I'm sure you'll have a grand retort to this — I've seen your attempts at fisking 'round these parts — but I'm not interested in that kind of conversation with you.

But thanks for the comment.


Paul Schmelzer
Comment posted July 5, 2007 @ 4:06 pm

Thanks for the link. Seems like she might have been referring to her local TV competitors, but she did say “metro media outlet.”
 


joelr
Comment posted July 5, 2007 @ 5:08 pm

I can understand why a disreputable quasi-journalist… … would want to, unless press, leave out the number of people — “about ten” — that Glenn Beck called “scumbags,” or use a cutout in a a lame attempt to conceal that the source of this — and that you left out the number — was Media Matters.

But I still don't understand why you, a highly ethical New Journalistic Fella — I know that you're such, because your ethics statement says so –  would do so, and your apologia for the cutout between your piece and theirs doesn't doesn't clarify it, or much of anything. 

That said, I do understand why you, despite being one of those highly ethical new journalist fellas, wouldn't find even my minimal attempts at fisking to be pleasant. 

Like you, I'm not sure what the connection is, precisely, between Minnie Mon and Media Matters, and — perhaps like you; I dunno — wish some reporter would clarify it. 


Robin Marty
Comment posted July 6, 2007 @ 2:48 am

as has been stated repeatedly CIM previously rented office space from Media Matters when first hitting the ground.

I'm not sure what more I can say or how many more times I can say it to make this clear.

I myself personally enjoy Joel's “fisking” however.  It would be nice if he could manage to do it without always adding in the requisite vitriol, however mild, that seems to be a signature of many of our commentors, but at the very least I feel it shows he is engaged with our pieces, even if his tone tends to turn people off from wanting to actually continue to discuss with him.
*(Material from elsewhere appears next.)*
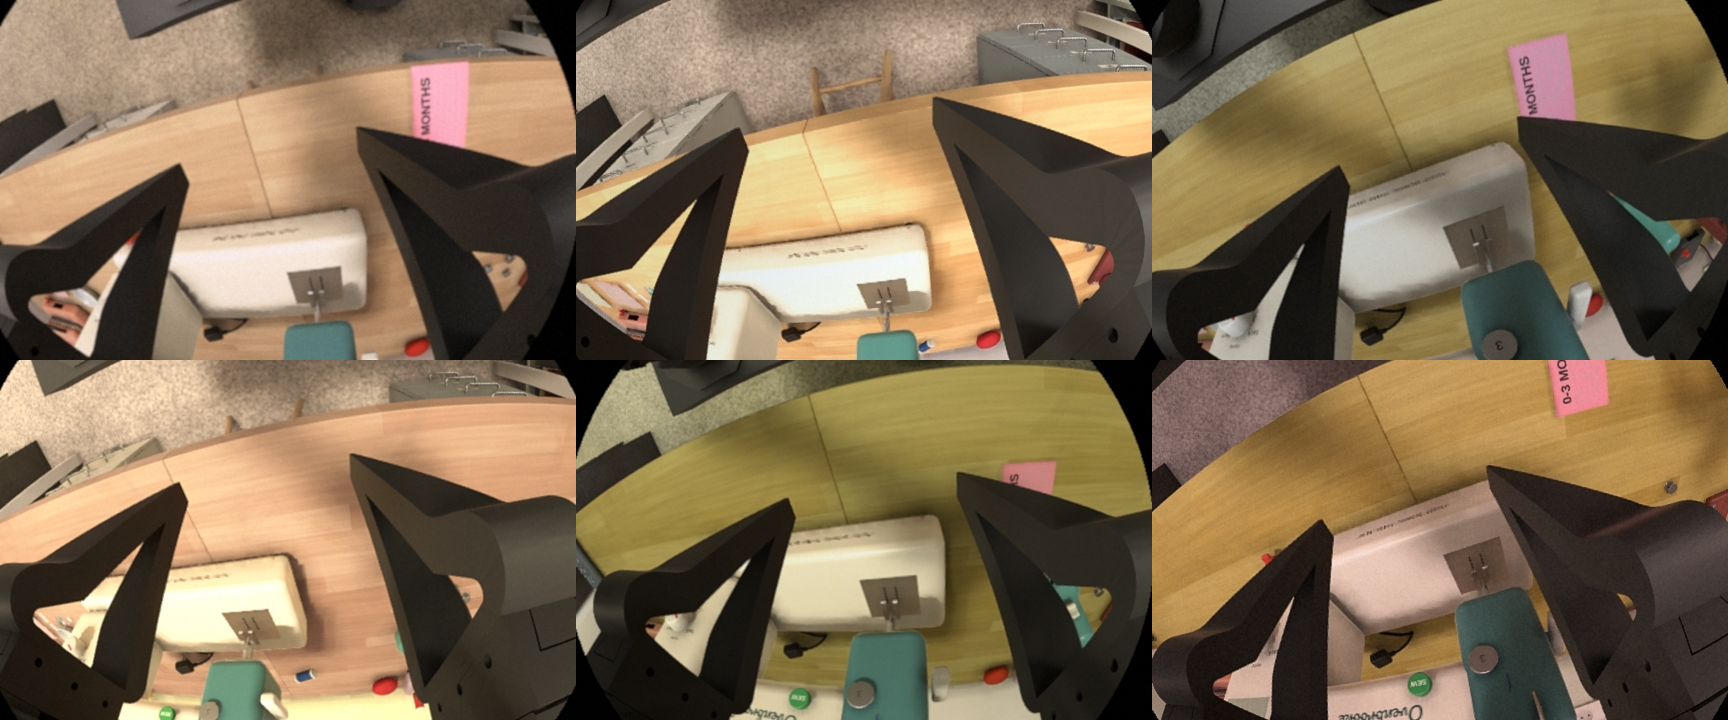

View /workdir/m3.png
Thanks for visiting, Joel.


Bill Wareham
Comment posted July 6, 2007 @ 4:54 am

Another miss by Mary… Perhaps she didn't count Minnesota Public Radio as metro media because we sent a reporter based in Duluth, but our Twin Cities audience (indeed, our Minnesota audience) had ample access to Stephanie Hemphill's report on the meeting. And our audience knows that Stephanie led with the news about the U of M study, the very point Mary scolds the MSM for overlooking.

-Bill Wareham
News Director
Minnesota Public Radio
http://mpr.org


joelr
Comment posted July 7, 2007 @ 2:39 am

You're welcome, of course I don't think it's a matter of controversy that Minnie Mon and Media Matters used to share office space, although I had not before heard that Minnie Mon was renting the office space from Media Matters. 
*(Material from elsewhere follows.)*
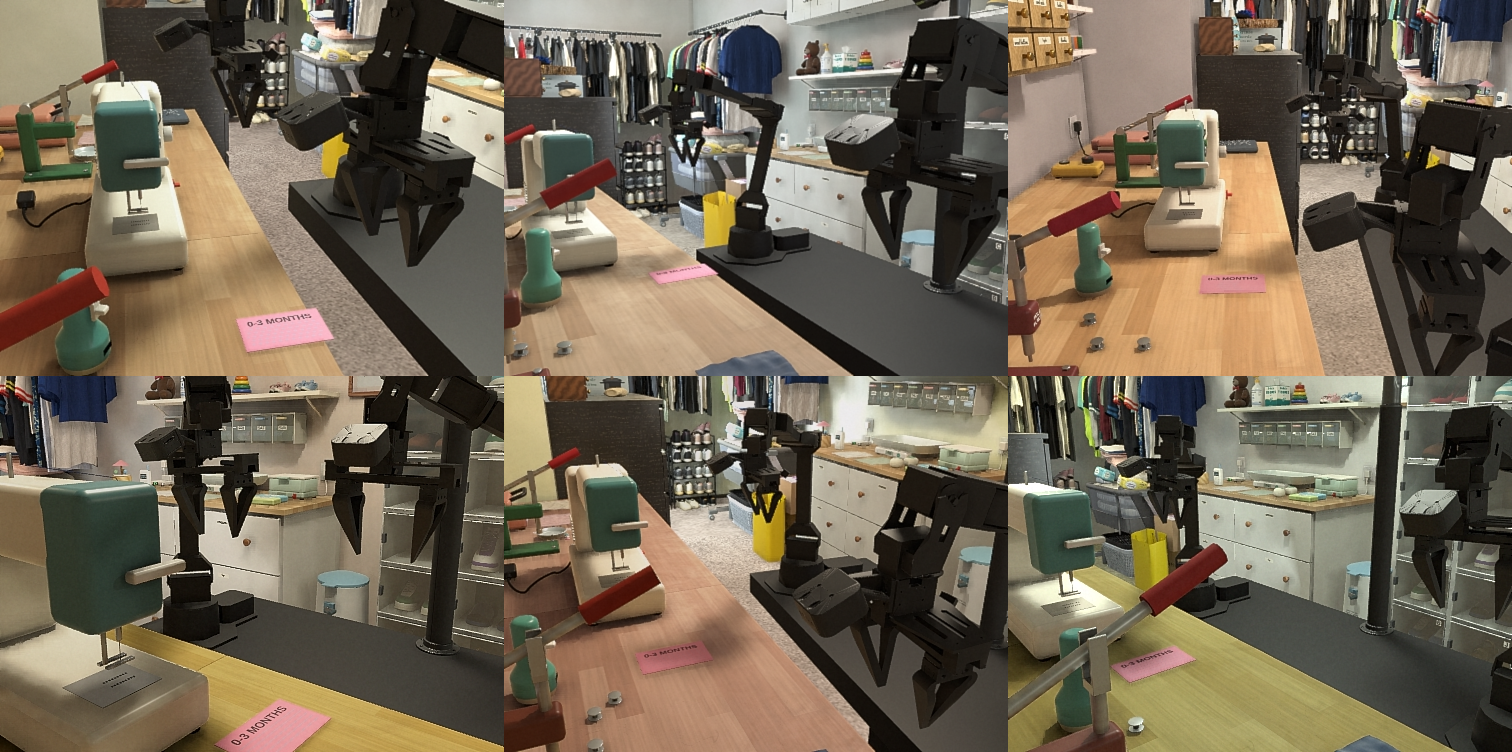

I don't, though, know if that's the only connection, and your message, Robin, doesn't clarify that, or the nature of that relationship, or another relationship — if any — beyond that.  For me, it just raises other questions — how long did this office space sharing go on?  Did Minnie Mon pay standard rent (whatever that might be) for this office space, or was it more, or less?  Is that the only connection?  Are — and I'm not saying this is so; I simply don't know if the rumors are true — both Minnie Mon and Media Matters Soros-funded?  If so, what's the nature of the funding?

I'm curious.  Just to be clear, I don't have any problem with Minnie Mon being funded by one of George Soros' organizations — if it is — just as I wouldn't have any problem with MDE being funded by Richard Mellon Scaife — as I believe it is not.  I think it's perfectly possible to do ethical advocacy journalism and/or ethical ideological muckracking while being funded by a gazillionaire with a political agenda. 
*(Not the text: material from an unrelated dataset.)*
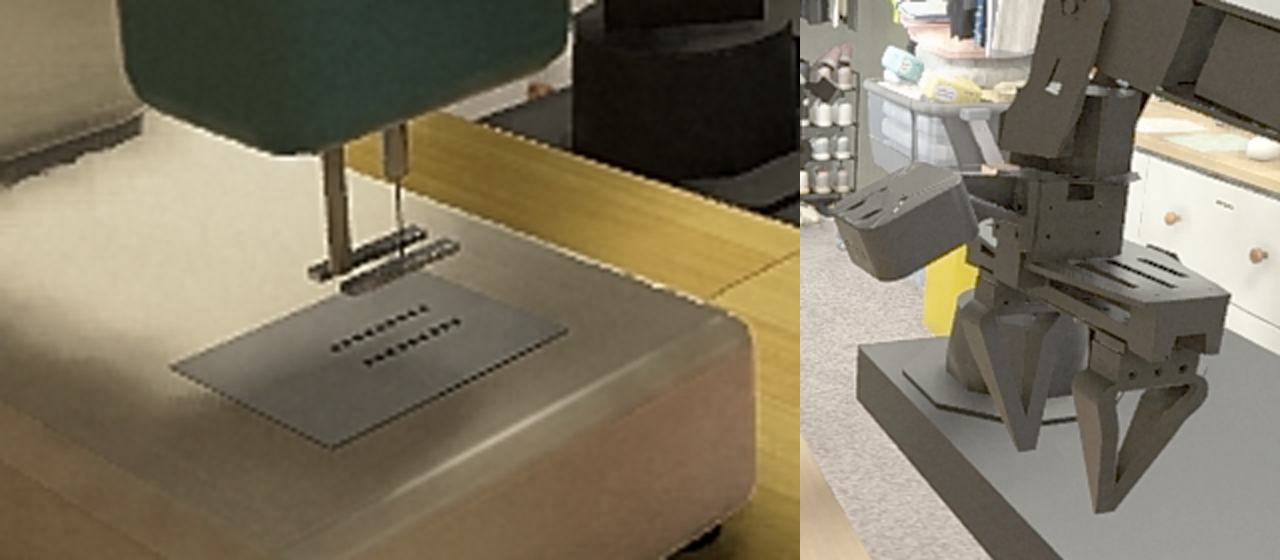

In fact, those who do that — and there are those who do that, I'm sure; I'm just not at all sure that Minnie Mon's among them, or not — have my envy, and if there's any gazillionaire out there who would like to throw me, say, $100K / year to do the advocacy and reporting that I'd like to do anyway and sometimes manage to do anyway, I'd be happy to accept that . . .

. . . but my own sense of ethics and propriety would require me to be transparent about that — to clearly disclose both the amount and the source of such funding — even without being asked.

Might save me from having to suffer through some vitriol, even.